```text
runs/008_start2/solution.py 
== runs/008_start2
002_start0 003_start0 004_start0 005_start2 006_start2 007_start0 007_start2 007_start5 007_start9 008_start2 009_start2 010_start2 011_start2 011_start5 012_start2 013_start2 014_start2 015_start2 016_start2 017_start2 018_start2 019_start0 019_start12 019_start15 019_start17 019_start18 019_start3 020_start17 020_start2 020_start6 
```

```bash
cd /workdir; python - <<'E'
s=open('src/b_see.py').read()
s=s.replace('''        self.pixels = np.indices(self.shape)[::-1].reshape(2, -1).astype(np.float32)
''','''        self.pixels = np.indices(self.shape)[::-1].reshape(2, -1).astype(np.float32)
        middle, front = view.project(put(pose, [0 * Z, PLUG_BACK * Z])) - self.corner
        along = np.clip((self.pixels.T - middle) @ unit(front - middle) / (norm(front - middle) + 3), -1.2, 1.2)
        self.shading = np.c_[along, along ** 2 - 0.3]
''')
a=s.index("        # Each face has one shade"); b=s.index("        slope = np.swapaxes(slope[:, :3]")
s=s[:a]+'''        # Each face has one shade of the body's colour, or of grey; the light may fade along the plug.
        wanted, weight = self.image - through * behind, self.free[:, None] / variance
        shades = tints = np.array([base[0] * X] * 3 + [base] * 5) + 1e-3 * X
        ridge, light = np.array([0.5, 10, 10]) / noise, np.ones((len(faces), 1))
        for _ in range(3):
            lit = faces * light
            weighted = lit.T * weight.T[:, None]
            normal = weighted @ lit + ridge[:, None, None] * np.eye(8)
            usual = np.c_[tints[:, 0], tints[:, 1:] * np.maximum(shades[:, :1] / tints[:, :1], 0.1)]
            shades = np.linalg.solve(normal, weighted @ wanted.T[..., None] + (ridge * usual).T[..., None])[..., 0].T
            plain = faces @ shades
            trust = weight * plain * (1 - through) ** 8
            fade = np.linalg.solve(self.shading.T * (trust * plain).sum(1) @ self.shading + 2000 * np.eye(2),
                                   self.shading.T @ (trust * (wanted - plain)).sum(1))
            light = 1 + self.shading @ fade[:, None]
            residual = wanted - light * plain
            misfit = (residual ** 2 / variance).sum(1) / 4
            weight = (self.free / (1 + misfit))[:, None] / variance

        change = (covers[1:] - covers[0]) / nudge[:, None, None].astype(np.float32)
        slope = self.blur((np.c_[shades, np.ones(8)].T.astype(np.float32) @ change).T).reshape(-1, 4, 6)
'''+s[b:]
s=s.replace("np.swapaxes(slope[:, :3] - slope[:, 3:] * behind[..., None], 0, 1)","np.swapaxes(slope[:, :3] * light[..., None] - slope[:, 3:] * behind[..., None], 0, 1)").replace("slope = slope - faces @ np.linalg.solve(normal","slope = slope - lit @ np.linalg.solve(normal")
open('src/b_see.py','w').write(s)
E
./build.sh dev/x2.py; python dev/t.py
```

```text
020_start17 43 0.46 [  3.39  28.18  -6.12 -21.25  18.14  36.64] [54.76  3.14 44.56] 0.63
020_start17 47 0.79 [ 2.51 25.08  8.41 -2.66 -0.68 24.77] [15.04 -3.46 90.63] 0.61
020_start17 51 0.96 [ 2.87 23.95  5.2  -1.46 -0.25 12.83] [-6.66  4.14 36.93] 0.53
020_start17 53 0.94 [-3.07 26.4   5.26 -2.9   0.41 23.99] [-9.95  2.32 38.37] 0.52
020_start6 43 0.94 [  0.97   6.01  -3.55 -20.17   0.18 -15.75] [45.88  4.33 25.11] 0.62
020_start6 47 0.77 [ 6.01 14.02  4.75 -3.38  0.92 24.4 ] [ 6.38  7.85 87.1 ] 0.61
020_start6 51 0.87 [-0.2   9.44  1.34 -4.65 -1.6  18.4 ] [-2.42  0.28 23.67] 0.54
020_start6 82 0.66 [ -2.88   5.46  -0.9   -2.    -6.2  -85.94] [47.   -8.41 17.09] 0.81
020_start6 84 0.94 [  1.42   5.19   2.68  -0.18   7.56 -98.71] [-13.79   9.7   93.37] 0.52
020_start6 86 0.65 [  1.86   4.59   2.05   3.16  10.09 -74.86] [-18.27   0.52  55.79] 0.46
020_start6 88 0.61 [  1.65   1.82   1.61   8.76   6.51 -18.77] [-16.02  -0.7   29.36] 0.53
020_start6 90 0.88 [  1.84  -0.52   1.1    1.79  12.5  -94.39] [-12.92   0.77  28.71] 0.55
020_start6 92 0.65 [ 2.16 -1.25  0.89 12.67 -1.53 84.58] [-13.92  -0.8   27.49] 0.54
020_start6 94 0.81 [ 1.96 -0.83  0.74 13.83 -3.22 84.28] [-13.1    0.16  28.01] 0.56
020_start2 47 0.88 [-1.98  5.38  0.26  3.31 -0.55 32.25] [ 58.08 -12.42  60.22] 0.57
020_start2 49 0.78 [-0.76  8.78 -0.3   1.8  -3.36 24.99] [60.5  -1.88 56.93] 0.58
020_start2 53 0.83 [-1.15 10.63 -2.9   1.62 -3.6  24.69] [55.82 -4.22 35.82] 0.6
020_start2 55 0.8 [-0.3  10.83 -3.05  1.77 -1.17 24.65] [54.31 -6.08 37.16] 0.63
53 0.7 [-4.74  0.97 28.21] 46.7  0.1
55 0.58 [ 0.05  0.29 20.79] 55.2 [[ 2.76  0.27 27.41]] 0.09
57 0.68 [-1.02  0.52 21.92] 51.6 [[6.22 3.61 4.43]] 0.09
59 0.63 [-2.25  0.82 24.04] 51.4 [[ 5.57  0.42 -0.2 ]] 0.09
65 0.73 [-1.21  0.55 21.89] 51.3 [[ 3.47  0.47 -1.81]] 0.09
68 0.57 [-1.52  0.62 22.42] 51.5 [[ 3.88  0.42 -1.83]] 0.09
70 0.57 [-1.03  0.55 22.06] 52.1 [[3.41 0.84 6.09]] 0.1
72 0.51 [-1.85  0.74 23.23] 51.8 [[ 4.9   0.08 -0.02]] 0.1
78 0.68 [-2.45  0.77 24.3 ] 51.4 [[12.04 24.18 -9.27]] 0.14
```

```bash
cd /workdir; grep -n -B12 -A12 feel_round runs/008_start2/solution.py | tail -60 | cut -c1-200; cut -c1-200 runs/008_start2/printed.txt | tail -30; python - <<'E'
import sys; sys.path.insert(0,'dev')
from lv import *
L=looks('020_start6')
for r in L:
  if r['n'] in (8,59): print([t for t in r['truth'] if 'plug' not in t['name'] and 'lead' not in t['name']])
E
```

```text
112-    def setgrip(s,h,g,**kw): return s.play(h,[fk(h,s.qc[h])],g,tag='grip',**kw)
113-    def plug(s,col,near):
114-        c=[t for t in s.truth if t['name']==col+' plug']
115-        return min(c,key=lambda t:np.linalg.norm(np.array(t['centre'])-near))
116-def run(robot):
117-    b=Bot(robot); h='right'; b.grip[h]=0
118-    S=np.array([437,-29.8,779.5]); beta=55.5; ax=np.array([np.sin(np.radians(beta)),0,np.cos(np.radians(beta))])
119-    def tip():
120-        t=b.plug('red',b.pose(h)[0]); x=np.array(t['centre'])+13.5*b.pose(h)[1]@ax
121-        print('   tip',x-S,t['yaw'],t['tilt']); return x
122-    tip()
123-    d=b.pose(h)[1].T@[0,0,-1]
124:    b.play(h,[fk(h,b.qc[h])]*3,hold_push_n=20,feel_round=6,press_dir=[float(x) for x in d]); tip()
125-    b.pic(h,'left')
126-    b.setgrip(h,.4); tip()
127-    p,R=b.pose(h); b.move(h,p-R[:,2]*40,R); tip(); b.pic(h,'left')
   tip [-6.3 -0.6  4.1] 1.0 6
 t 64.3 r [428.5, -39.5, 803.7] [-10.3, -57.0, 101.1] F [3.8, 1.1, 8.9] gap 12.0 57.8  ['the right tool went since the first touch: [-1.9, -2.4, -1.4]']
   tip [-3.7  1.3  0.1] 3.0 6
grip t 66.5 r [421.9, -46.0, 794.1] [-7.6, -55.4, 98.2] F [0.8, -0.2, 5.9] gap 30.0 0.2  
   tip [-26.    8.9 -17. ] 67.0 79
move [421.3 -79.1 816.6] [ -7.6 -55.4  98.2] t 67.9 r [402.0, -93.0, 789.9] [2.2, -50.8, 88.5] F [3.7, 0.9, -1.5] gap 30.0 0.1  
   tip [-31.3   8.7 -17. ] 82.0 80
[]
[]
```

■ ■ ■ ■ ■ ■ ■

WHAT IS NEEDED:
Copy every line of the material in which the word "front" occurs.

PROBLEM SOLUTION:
        middle, front = view.project(put(pose, [0 * Z, PLUG_BACK * Z])) - self.corner
        along = np.clip((self.pixels.T - middle) @ unit(front - middle) / (norm(front - middle) + 3), -1.2, 1.2)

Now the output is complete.